By reason of that, he appears at home in whatever gathering he finds himself. When he’s shooting craps with a gang of studio juicers and grips, you couldn’t pick him out of the crowd, he’s so much one of them. Set him down in a society drawing room, and he can bow and scrape and broad-A with any of them. He always reflects, in his apparent personality, the group of which he’s currently a part.
He’s childlike in his reactions and enthusiasms. He has no definite hobby, but goes through a steady and rapid succession of passing fancies—like a kid with toys. He may be crazy about this game, or some new possession, for a week or two, say. Then, like a kid grown tired of a new plaything, he forgets it completely.
He sticks to golf, though. He loves it. And he rides a lot—but, more to keep his figure than because he likes it. He really has a splendid body—broad-shouldered, narrow-waisted. He’s an inch better than six feet tall, weighs 190, and is as healthy as a young steer.
He smokes, and drinks, but neither to any excessive extent. Food is no problem—there’s nothing in the line of foods he won’t eat. He drinks great quantities of coffee. And late at night, he likes to go into a restaurant and order eggs and bacon and hashed-brown potatoes.

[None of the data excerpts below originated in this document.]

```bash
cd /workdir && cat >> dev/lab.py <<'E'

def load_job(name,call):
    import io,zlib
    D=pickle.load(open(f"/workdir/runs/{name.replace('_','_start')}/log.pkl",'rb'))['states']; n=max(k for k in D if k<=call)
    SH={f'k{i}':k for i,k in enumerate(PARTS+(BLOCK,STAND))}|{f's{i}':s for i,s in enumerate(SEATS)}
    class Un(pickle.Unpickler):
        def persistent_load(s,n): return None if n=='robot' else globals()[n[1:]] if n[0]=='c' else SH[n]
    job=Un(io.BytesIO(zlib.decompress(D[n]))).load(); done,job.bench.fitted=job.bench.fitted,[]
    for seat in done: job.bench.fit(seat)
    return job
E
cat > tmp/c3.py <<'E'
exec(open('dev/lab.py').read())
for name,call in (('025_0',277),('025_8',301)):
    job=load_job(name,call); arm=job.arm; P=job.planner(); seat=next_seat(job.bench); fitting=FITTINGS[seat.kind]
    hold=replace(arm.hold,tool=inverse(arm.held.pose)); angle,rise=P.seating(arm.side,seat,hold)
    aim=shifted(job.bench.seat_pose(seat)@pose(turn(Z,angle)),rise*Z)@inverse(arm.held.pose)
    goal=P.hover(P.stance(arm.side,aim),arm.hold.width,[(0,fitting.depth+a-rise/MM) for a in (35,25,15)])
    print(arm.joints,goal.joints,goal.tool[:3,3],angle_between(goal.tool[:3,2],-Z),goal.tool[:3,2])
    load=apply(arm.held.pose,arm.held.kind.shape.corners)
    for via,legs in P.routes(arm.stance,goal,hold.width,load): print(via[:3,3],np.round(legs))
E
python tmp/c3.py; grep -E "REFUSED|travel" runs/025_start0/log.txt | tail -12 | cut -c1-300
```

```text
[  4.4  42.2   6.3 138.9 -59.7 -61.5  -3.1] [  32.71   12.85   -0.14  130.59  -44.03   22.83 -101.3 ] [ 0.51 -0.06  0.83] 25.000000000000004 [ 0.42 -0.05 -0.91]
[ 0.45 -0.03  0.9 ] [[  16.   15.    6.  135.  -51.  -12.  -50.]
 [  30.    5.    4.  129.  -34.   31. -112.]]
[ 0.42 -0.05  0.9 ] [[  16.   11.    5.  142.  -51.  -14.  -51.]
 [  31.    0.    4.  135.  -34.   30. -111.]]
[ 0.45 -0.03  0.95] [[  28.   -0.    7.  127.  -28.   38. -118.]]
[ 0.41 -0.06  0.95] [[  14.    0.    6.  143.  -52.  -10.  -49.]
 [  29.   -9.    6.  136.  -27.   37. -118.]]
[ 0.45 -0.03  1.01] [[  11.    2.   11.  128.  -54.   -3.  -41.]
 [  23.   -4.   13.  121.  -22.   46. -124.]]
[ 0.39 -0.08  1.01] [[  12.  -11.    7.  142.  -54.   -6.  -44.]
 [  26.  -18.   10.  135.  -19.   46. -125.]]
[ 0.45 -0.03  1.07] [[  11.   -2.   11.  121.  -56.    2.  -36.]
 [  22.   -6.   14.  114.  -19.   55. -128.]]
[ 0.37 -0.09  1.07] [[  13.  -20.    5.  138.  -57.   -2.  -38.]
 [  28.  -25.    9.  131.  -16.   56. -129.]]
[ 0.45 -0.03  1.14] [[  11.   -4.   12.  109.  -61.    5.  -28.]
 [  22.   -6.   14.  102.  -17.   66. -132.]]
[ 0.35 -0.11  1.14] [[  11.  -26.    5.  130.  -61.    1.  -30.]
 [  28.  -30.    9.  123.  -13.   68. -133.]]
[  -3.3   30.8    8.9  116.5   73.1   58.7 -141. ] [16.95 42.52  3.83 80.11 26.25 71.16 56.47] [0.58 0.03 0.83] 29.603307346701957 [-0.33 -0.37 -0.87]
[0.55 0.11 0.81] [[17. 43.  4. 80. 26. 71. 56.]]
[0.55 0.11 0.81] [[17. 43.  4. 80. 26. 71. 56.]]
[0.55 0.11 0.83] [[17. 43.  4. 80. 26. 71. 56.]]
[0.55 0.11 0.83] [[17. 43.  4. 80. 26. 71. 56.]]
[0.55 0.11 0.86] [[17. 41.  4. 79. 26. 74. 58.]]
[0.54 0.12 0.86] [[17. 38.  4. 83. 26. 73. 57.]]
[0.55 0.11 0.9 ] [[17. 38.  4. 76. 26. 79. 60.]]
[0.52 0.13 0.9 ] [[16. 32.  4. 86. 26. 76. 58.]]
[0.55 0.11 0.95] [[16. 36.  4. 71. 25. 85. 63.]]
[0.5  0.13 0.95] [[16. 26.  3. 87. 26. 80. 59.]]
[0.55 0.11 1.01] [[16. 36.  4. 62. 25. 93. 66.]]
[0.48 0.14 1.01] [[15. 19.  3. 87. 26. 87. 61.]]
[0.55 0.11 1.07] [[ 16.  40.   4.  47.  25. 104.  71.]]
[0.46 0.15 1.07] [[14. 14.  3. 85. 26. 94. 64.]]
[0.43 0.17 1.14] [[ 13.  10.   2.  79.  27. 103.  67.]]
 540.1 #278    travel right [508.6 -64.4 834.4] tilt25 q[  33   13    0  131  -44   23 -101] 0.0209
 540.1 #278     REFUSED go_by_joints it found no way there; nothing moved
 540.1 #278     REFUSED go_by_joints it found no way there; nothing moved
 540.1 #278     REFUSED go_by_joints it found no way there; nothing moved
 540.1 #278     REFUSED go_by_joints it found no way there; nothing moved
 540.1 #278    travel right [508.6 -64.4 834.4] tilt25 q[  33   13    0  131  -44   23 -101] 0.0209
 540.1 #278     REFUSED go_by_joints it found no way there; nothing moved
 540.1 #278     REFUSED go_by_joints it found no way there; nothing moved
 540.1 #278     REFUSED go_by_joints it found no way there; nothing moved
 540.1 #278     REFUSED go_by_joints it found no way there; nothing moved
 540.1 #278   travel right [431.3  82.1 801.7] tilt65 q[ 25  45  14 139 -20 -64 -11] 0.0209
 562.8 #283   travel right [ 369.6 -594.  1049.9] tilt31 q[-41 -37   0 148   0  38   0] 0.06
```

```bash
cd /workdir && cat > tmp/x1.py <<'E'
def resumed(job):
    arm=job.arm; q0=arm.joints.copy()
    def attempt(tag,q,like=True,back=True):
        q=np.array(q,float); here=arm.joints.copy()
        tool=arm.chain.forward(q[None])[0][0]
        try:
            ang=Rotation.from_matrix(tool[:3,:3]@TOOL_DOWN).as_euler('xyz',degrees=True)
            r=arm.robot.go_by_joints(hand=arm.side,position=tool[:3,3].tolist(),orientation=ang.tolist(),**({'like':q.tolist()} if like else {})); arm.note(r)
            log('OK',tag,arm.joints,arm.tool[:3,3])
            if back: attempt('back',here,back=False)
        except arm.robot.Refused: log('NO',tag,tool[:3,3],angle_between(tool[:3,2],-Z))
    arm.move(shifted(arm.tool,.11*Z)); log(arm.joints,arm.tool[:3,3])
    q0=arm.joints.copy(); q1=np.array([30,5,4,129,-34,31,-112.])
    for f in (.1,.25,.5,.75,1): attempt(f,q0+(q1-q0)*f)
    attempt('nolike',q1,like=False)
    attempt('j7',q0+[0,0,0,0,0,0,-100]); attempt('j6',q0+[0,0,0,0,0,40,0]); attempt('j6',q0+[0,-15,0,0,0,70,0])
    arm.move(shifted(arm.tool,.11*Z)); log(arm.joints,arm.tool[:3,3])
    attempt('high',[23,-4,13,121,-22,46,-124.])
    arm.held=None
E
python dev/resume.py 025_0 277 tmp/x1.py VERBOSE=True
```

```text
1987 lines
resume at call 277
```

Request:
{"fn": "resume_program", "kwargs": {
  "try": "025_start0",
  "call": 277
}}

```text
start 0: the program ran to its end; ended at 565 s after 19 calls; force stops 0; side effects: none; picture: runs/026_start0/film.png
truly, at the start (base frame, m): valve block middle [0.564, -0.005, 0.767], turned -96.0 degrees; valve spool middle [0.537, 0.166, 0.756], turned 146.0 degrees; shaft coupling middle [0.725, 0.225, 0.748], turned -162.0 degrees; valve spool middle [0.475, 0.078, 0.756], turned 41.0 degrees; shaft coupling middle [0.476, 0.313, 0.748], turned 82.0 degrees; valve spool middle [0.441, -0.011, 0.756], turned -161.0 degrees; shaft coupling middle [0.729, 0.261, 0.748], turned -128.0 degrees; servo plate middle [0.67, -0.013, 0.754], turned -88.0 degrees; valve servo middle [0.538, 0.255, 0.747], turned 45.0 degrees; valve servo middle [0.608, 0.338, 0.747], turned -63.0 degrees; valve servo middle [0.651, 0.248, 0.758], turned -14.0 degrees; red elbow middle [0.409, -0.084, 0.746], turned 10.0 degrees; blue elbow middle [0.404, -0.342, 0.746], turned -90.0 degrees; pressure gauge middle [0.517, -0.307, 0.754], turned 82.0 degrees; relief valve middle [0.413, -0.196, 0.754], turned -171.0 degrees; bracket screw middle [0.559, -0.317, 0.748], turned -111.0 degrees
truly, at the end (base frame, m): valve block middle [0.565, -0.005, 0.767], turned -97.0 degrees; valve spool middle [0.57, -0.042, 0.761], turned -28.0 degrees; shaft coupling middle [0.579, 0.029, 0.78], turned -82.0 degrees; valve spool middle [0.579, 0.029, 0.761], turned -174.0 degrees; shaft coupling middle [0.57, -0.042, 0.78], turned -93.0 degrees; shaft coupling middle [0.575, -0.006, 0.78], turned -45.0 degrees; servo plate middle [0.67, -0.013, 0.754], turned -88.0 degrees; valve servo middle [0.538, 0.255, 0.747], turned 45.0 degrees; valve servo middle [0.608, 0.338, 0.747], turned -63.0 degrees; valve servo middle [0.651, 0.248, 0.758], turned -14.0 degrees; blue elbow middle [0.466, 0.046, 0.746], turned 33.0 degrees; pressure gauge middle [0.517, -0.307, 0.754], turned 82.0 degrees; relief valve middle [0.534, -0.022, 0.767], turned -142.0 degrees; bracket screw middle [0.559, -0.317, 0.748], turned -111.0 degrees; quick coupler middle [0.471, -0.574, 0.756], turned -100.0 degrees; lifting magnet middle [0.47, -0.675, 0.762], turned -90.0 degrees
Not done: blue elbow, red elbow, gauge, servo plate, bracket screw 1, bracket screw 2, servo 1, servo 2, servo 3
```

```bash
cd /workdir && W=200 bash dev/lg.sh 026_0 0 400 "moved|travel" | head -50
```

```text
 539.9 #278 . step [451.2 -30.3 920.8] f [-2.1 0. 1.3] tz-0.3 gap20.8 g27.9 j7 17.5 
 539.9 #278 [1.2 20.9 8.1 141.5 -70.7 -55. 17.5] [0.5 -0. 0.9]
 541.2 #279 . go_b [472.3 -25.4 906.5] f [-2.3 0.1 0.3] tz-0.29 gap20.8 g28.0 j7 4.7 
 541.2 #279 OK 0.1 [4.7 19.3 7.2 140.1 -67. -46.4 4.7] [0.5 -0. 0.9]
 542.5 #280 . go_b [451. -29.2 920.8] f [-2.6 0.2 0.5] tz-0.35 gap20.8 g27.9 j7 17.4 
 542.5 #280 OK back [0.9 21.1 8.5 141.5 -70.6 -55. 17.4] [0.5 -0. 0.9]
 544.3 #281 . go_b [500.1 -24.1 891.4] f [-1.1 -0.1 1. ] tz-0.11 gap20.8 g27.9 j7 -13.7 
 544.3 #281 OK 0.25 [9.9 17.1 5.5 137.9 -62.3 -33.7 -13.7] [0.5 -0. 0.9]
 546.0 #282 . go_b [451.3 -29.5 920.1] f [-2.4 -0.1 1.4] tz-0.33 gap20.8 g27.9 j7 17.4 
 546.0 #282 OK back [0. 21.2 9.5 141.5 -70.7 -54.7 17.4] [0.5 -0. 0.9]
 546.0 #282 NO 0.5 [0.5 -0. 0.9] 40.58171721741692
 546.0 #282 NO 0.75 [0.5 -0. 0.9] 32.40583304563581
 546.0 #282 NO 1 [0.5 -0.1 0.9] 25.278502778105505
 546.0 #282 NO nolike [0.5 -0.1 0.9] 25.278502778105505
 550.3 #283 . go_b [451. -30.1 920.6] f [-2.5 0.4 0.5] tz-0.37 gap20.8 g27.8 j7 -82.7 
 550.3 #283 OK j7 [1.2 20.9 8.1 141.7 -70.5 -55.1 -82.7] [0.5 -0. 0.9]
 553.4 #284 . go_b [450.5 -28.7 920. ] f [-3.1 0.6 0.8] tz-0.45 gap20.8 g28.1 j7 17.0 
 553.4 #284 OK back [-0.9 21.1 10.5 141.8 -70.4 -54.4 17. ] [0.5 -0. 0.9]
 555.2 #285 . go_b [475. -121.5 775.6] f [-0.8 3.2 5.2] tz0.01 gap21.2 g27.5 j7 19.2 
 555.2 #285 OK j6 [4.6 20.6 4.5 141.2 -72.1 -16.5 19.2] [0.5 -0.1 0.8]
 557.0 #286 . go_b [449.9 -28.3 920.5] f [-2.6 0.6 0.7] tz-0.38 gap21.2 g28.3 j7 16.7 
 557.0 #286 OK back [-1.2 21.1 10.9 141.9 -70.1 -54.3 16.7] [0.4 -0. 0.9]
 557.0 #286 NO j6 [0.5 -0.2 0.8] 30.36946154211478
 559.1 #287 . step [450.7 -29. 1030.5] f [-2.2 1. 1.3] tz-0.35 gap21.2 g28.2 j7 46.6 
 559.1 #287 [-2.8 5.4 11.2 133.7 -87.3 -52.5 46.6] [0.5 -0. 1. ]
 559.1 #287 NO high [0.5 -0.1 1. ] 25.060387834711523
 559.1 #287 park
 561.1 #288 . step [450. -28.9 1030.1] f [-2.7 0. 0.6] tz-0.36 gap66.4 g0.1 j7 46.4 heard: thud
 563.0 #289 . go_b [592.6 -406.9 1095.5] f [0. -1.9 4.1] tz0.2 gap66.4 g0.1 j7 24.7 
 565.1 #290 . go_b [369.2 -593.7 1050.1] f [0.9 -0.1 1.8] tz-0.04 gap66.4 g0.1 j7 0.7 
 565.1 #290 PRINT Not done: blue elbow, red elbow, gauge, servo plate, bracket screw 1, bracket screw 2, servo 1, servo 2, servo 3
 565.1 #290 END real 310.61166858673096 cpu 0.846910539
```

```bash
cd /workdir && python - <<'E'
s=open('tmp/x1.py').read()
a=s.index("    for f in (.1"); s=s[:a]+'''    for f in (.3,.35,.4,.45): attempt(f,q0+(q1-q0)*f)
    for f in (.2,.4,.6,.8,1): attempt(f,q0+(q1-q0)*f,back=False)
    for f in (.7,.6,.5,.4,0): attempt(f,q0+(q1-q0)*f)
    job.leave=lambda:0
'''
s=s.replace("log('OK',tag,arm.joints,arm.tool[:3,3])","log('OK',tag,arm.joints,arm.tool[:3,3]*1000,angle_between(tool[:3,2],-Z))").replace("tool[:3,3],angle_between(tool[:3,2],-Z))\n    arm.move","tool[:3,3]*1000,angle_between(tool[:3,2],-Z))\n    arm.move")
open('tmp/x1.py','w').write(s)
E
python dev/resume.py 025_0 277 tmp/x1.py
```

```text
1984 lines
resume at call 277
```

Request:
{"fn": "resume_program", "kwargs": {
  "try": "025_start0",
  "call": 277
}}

He has all the usual actor-superstitions—won’t light three smokes on one match, won’t let people whistle in his dressing room, and goes crazy when a mirror is broken.
He wants to own an airplane now. The first time he flew—it was from New York to California—he climbed out of the plane pretty sick and vowed he’d never like airplanes. Then he went to the San Diego naval flying base on a picture went up with some of the navy’s best flyers, did all the stunts they could think of, and came down wanting to own an airplane.
His big ambition is to stay on top of the heap, now, for about ten years and make a lot of money. Then he wants to quit working and spend the rest of his life traveling.
You’re a grand guy, Clark. Good luck to you.
One Comment
steve
Did anyone notice that during this time the article says close friends of his say that he gets a letter from a 9 or 10 year old son. What ever became of this story and if it is true that would be something else.